You can track the progress of the installation using the following command:

watch -n 5 '
kubectl get pods -n camunda --output=wide;
if [ $(kubectl get pods -n camunda --field-selector=status.phase!=Running -o name | wc -l) -eq 0 ] &&
[ $(kubectl get pods -n camunda -o json | jq -r ".items[] | select(.status.containerStatuses[]?.ready == false)" | wc -l) -eq 0 ];
then
echo "All pods are Running and Healthy - Installation completed!";
else
echo "Some pods are not Running or Healthy";
fi
'

Verify connectivity to Camunda 8

Please follow our guide to verify connectivity to Camunda 8.

The username of the first user is demo, the password is the one generated previously and stored in the environment variable FIRST_USER_PASSWORD.

Domain name for gRPC Zeebe

In this setup, the domain used for gRPC communication with Zeebe is slightly different from the one in the guide. Instead of using zeebe.$DOMAIN_NAME, you need to use zeebe-$DOMAIN_NAME.

Pitfalls to avoid

For general deployment pitfalls, visit the deployment troubleshooting guide.

Security Context Constraints (SCCs)

Security Context Constraints (SCCs) are a set of conditions that a pod must adhere to in order to be accepted into the system. They define the security conditions under which a pod operates.

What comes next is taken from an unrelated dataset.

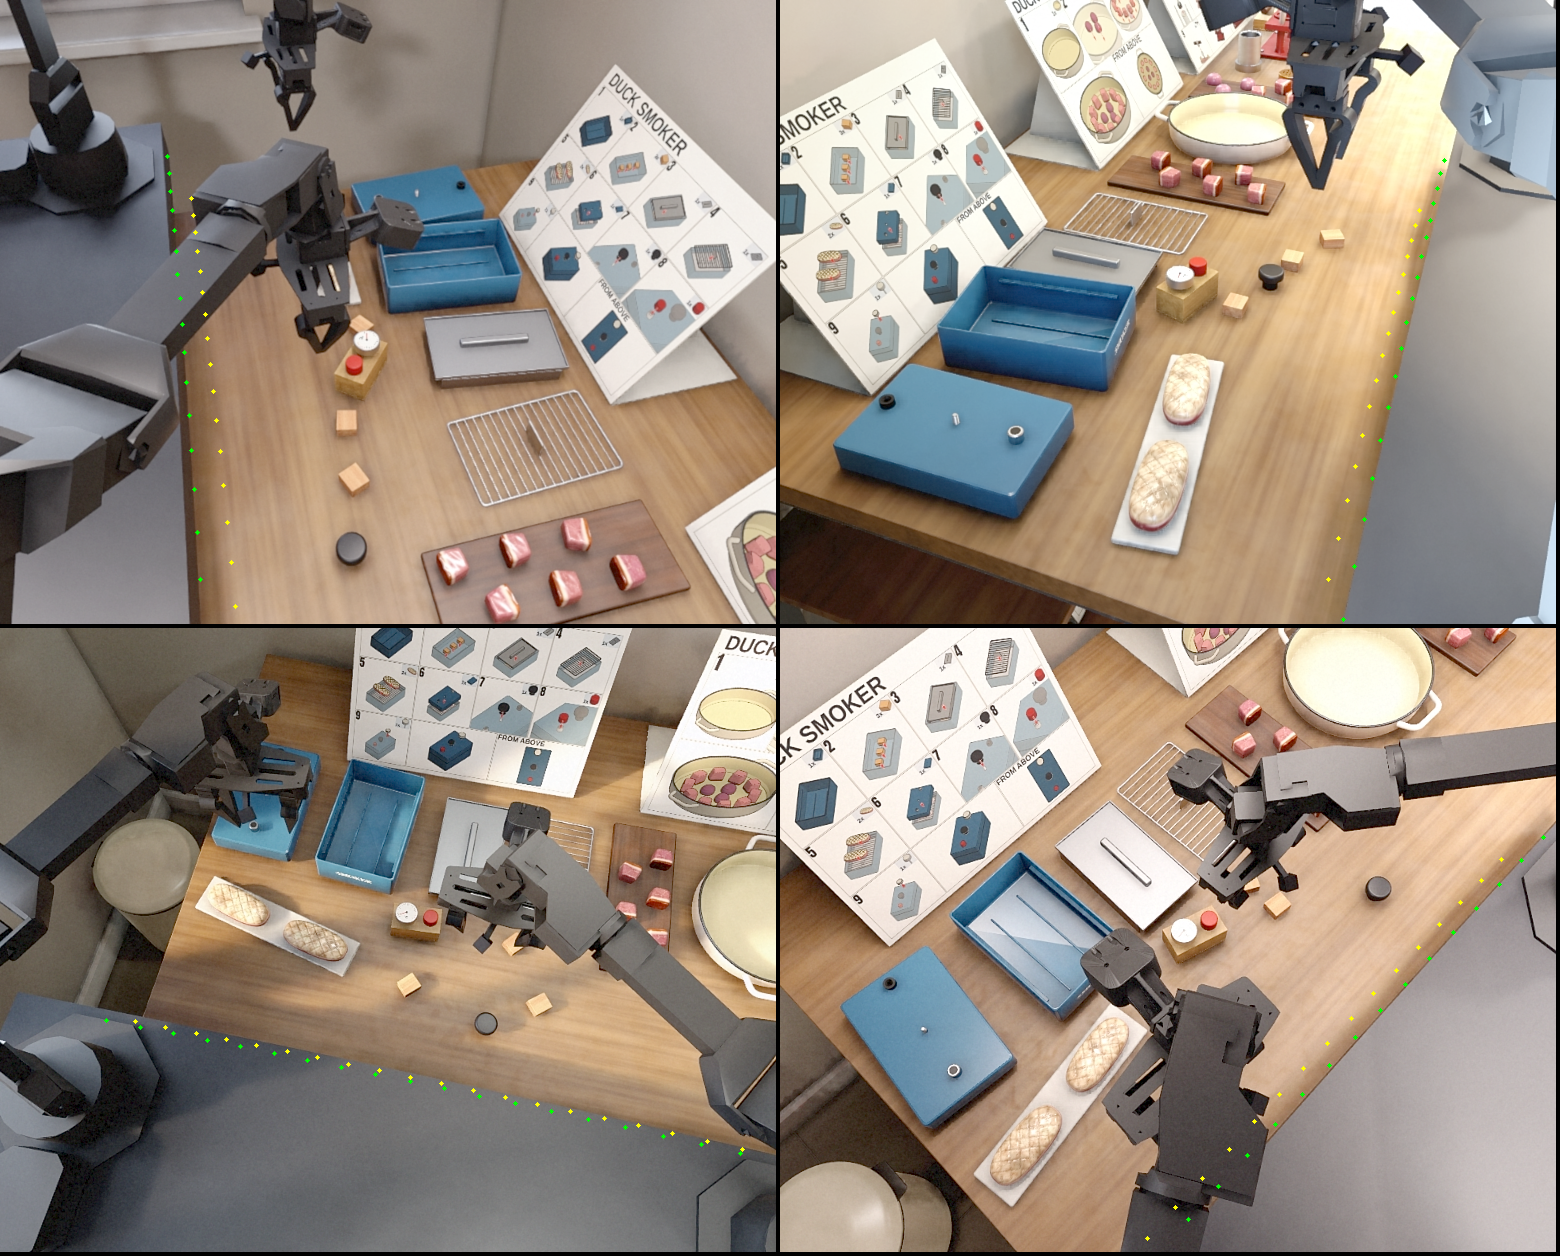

Similar to how roles control user permissions, SCCs regulate the permissions of deployed applications, both at the pod and container level. It's generally recommended to deploy applications with the most restrictive SCCs possible. If you're unfamiliar with security context constraints, you can refer to the OpenShift documentation.

Restrictive SCCs

The following represents the most restrictive SCCs that can be used to deploy Camunda 8. Note that in OpenShift 4.10, these are equivalent to the built-in restricted SCCs (which are the default SCCs).

Allow Privileged: false
Default Add Capabilities: <none>
Required Drop Capabilities: KILL, MKNOD, SYS_CHROOT, SETUID, SETGID
Allowed Capabilities: <none>
Allowed Seccomp Profiles: <none>
Allowed Volume Types: configMap, downwardAPI, emptyDir, persistentVolumeClaim, projected, secret
Allow Host Network: false
Allow Host Ports: false
Allow Host PID: false
Allow Host IPC: false
Read Only Root Filesystem: false
Run As User Strategy: MustRunAsRange
SELinux Context Strategy: MustRunAs
FSGroup Strategy: MustRunAs
Supplemental Groups Strategy: RunAsAny

When using these SCCs, be sure not to specify any runAsUser or fsGroup values in either the pod or container security context. Instead, allow OpenShift to assign arbitrary IDs.

note

If you are providing the ID ranges yourself, you can also configure the runAsUser and fsGroup values accordingly.

The Camunda Helm chart can be deployed to OpenShift with a few modifications, primarily revolving around your desired security context constraints.